Political parties across Britain and Ireland have urged British Prime Minister Boris Johnson to resign following an unprecedented ruling today by the Supreme Court in London that his suspension of the Westminster parliament was unlawful.
Protesters celebrated outside the Supreme Court in London after judges ruled that Johnson’s advice to the English queen to prorogue Westminster for five weeks was unlawful.
The decision of the eleven judges on the panel was announced by the court’s president Lady Hale. She said this was not a normal prorogation of parliament, and it took place in “quite exceptional circumstances”.
“The decision to advise her majesty to prorogue parliament was unlawful because it had the effect of frustrating or preventing the ability of parliament to carry out its constitutional functions without reasonable justification,” she said.
The speaker of the British House of Commons has said that Westminster will resume its business tomorrow morning.
The decision is another black day for a political establishment and a system of governance which have crumbled under the failure to agree a deal to leave the European Union.
Despite a unanimous decision, there were lingering doubts over whether Johnson’s extreme-right administration would even recognise the parliament’s return.

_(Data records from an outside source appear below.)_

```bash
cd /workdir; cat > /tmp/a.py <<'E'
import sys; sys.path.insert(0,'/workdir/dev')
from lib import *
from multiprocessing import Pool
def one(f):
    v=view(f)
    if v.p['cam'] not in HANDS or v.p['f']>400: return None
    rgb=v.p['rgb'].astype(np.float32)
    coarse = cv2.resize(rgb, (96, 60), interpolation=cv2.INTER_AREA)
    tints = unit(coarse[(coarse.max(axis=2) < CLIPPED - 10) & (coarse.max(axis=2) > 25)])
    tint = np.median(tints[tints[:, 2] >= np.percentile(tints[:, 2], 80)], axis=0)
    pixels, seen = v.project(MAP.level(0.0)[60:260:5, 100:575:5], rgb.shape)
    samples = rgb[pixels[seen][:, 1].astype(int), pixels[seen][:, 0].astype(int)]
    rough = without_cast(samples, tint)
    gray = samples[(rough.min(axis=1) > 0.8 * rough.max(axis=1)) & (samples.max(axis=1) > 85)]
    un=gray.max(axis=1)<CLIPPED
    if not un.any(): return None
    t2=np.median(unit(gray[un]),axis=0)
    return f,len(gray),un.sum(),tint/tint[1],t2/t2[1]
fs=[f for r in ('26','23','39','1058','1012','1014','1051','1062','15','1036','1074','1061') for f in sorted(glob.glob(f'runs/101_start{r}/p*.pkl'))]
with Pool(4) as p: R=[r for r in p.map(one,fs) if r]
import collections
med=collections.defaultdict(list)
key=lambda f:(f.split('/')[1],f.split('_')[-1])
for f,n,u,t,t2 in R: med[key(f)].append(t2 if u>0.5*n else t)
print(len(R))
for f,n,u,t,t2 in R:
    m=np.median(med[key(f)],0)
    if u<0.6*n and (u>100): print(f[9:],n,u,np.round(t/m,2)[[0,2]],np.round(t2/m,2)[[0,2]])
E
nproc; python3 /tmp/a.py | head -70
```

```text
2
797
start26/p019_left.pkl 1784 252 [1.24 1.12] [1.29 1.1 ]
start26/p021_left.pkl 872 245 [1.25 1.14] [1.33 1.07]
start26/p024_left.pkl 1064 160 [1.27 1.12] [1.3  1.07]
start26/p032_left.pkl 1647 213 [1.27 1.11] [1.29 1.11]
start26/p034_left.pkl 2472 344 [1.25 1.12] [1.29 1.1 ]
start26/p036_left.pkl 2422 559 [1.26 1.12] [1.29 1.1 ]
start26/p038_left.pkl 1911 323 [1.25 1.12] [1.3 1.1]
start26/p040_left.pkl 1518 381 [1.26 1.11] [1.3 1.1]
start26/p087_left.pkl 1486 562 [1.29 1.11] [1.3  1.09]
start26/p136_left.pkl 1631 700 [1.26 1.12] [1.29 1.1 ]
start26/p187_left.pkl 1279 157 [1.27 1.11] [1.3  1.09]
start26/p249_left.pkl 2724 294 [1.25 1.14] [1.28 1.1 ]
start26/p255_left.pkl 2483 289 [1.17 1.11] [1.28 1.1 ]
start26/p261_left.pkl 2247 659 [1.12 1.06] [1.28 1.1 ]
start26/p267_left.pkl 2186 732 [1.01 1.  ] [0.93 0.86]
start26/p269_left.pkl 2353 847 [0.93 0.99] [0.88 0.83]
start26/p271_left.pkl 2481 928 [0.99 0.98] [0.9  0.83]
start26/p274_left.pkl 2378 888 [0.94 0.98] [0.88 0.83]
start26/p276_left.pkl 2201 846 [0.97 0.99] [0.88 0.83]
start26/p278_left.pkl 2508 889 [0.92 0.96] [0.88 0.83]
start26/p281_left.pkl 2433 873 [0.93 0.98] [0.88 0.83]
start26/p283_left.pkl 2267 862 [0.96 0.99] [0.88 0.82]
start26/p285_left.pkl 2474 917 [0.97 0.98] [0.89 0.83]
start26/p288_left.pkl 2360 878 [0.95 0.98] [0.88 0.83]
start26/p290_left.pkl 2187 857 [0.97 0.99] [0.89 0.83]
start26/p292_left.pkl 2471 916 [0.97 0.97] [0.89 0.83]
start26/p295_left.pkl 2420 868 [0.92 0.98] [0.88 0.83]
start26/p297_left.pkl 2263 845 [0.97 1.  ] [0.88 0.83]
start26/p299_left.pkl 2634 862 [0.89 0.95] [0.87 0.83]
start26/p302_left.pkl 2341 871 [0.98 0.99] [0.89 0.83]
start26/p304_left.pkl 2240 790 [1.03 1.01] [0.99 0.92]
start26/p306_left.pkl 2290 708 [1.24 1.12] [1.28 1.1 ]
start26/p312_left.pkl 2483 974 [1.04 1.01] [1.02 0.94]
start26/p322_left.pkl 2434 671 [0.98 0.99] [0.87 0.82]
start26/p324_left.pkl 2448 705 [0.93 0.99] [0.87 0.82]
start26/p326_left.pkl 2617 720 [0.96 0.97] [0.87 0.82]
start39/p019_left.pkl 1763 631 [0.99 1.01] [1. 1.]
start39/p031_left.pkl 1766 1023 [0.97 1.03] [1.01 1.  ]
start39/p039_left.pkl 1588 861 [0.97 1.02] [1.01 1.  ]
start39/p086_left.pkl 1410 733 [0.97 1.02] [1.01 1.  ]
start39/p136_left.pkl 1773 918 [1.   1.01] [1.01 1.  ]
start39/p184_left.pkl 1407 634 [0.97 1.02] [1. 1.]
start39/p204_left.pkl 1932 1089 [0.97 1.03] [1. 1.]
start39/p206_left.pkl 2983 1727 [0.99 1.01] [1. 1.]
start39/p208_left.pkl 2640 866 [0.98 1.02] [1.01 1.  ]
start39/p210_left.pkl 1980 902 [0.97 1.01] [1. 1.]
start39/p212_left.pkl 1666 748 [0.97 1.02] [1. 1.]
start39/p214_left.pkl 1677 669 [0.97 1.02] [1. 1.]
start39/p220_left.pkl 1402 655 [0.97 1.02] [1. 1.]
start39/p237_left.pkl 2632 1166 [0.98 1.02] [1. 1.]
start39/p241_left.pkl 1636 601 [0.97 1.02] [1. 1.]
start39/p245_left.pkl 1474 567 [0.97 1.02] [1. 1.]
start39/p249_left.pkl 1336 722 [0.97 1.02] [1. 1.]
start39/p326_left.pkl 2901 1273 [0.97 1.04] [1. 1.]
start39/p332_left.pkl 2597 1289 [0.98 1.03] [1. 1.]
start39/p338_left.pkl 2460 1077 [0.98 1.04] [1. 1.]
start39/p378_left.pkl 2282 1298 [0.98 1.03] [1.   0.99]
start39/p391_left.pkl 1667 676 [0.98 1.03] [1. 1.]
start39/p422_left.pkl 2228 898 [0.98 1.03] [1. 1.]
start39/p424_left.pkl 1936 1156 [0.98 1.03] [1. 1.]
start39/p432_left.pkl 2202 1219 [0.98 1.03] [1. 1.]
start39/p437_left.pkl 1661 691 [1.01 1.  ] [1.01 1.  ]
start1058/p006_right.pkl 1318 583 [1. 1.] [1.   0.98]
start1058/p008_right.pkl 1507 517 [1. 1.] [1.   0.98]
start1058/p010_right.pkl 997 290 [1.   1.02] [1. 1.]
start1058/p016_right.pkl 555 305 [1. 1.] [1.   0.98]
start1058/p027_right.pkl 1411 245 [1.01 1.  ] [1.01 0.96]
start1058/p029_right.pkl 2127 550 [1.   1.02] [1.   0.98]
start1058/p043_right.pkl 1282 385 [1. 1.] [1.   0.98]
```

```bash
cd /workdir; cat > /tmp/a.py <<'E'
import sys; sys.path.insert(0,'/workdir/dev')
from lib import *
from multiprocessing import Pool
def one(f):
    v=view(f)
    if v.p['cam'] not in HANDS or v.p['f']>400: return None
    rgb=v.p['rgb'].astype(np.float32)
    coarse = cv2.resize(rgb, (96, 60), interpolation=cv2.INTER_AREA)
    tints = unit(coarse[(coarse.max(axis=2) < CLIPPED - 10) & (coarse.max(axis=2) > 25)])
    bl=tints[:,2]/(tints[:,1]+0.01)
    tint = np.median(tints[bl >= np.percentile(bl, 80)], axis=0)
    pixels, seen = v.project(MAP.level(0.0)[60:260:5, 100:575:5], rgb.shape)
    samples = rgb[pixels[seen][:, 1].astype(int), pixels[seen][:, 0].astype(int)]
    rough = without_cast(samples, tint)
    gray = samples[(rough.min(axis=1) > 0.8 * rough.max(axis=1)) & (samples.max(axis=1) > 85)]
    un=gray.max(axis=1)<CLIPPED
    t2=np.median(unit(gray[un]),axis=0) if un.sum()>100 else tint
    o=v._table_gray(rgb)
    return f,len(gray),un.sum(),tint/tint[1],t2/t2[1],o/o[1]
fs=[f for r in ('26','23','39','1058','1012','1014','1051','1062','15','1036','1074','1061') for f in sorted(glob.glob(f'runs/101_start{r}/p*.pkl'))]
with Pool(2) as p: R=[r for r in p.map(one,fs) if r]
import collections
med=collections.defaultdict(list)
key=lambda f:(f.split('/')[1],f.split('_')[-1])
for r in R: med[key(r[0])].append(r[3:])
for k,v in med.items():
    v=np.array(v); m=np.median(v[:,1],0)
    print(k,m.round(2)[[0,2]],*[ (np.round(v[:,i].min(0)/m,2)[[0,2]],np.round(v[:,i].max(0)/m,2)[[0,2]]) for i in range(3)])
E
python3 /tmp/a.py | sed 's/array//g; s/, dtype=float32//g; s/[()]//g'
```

He has previously declared his willingness to ignore the rule of law in pursuit of a Brexit deadline of October 31.
Today, Johnson said he “strongly disagrees” with the court ruling but that he accepted that Westminster “will come back”.
Speaking from New York he said: “As the law currently stands, the UK leaves the EU on October 31st come what may. But the exciting thing for us now is to get a good deal, and that is what we are working on. And to be honest it is not made much easier by this kind of stuff in parliament or in the courts.”
Sinn Fein vice-president Michelle O’Neill said today was “another one of those meltdown moments” for the current Tory regime and that “Boris Johnson should go”.
“What is demonstrates for me is more of the chaos, the dysfunction, the mess that is happening and unfolding day on day in Westminster.”
Opposition Labour leader Jeremy Corbyn said Johnson’s contempt for democracy and his abuse of power had been exposed.
“A Labour government would want to be held to account. I invite Boris Johnson in the historic words to consider his position.”
Liberal Democrat leader Jo Swinson said the judgement “confirms what we already knew - Boris Johnson isn’t fit to be prime minister. He’s misled queen and country, and unlawfully silenced the people’s representatives.”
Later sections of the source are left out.